Tribunal Administratif de Poitiers — Décision N° TA86-2102971

vendredi 29 décembre 2023

JuridictionTribunal Administratif de Poitiers
SectionTribunal Administratif de Poitiers
N° DossierTA86-2102971
TypeDécision
RecoursPlein contentieux
Formation3ème chambre
Avocat requérantDARRIOUMERLE

Texte intégral

Vu la procédure suivante :

Par une requête enregistrée le 16 novembre 2021, M. A B, représenté par Me Darrioumerle, demande au tribunal :

1°) de condamner le centre hospitalier d'Angoulême à lui verser la somme de 34 263,161 euros au titre de la prime de précarité qui lui est due ainsi que la somme de 1 570,24 euros en réparation du préjudice résultant de l'inégalité de traitement dont il a fait l'objet, assorties des intérêts au taux légal à compter du 16 septembre 2021 ;

2°) de mettre à la charge du centre hospitalier d'Angoulême la somme de 2 500 euros au titre des dispositions de l'article L. 761-1 du code de justice administrative, et les entiers dépens.

Il soutient que :

-le centre hospitalier a commis une faute de nature à engager sa responsabilité en refusant de lui octroyer une prime de précarité à l'issue de son contrat à durée déterminée conclu à compter du 2 novembre 2017 et qui s'est achevé le 30 avril 2021, après plusieurs prolongations ;

- cette illégalité fautive lui cause un préjudice, dont il demande réparation, à hauteur d'un montant de 34 263,16 euros ;

- ayant été rémunéré, du mois de novembre 2017 au mois d'octobre 2019, sur la base du 3e échelon alors que ses collègues l'étaient sur celle du 4e échelon, il a subi un préjudice en raison d'une inégalité de traitement, au titre duquel lui est due une indemnité de 1 570,24 euros.

Par un mémoire en défense enregistré le 19 octobre 2023, le centre hospitalier d'Angoulême, représenté par Me Gomez, conclut au rejet de la requête et à ce que la somme de 2 000 euros soit mise à la charge de M. B au titre des dispositions de l'article L. 761-1 du code de justice administrative.

Il soutient que :

- à titre principal, les conclusions tendant à l'indemnisation demandée au titre de l'inégalité de traitement sont irrecevables, faute d'avoir été précédées d'une demande préalable auprès de l'administration ;

- à titre subsidiaire, il n'a commis aucune faute de nature à engager sa responsabilité en l'absence de méconnaissance des articles et R. 6152-418 et R. 6152-404-1 du code de la santé publique, ainsi que de l'article L. 1243-8 du code du travail, M. B ayant été, de sa propre initiative, privé de poste au sein du centre hospitalier.

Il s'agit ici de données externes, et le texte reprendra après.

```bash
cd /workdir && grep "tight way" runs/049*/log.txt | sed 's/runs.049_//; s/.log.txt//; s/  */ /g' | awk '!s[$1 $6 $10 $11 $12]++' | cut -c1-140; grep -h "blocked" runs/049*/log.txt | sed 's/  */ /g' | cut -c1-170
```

Par une ordonnance du 20 octobre 2023, la clôture de l'instruction a été fixée au 20 novembre 2023.

Un mémoire produit par M. B, enregistré le 4 décembre 2023, postérieurement à la clôture de l'instruction, n'a pas été communiqué.

Vu les autres pièces des dossiers.

Vu :

- le code de la santé publique ;

- le code du travail ;

- le code de justice administrative.

Les parties ont été régulièrement averties du jour de l'audience.

Ont été entendus au cours de l'audience publique :

- le rapport de Mme Gibson-Théry,

- les conclusions de Mme Bréjeon, rapporteure publique,

- les observations de Me Gomez, représentant le centre hospitalier d'Angoulême.

Considérant ce qui suit :

1. M. A B a été engagé par le centre hospitalier d'Angoulême, pour une durée déterminée de six mois, du 2 novembre 2017 au 1er novembre 2018, en qualité de praticien contractuel urgentiste. Son contrat a été renouvelé par six avenants successifs, pour prendre fin le 30 avril 2021. Parallèlement, le 1er juin 2020, le centre hospitalier et M. B ont conclu une convention d'engagement de carrière hospitalière, par laquelle il s'est engagé à occuper un poste de médecine d'urgence sous le statut de praticien contractuel, jusqu'à sa nomination en qualité de praticien hospitalier. Par un courrier du 13 décembre 2020, M. B a sollicité le versement d'une prime de précarité correspondant à 10 % de la rémunération brute qu'il avait perçue du 2 novembre 2017 au 30 octobre 2020, correspondant, selon lui, à un montant de 30 770,47 euros bruts, puis, par un courrier du 28 février 2021, le versement de la même prime, calculée sur l'ensemble des contrats à durée déterminée exécutés, jusqu'au 30 avril 2021. Il demande au tribunal la condamnation du centre hospitalier d'Angoulême à lui verser une somme totale de 35 833,40 euros au titre des préjudices qu'il estime avoir subis.

Sur les conclusions tendant à l'indemnisation au titre de l'inégalité de traitement :

2. Aux termes de l'article R. 421-1 du code de justice administrative : " La juridiction ne peut être saisie que par voie de recours formé contre une décision () / Lorsque la requête tend au paiement d'une somme d'argent, elle n'est recevable qu'après l'intervention de la décision prise par l'administration sur une demande préalablement formée devant elle ". La condition tenant à l'existence d'une décision de l'administration doit être regardée comme remplie si, à la date à laquelle le juge statue, l'administration a pris une décision, expresse ou implicite, sur une demande formée devant elle, régularisant ce faisant la requête.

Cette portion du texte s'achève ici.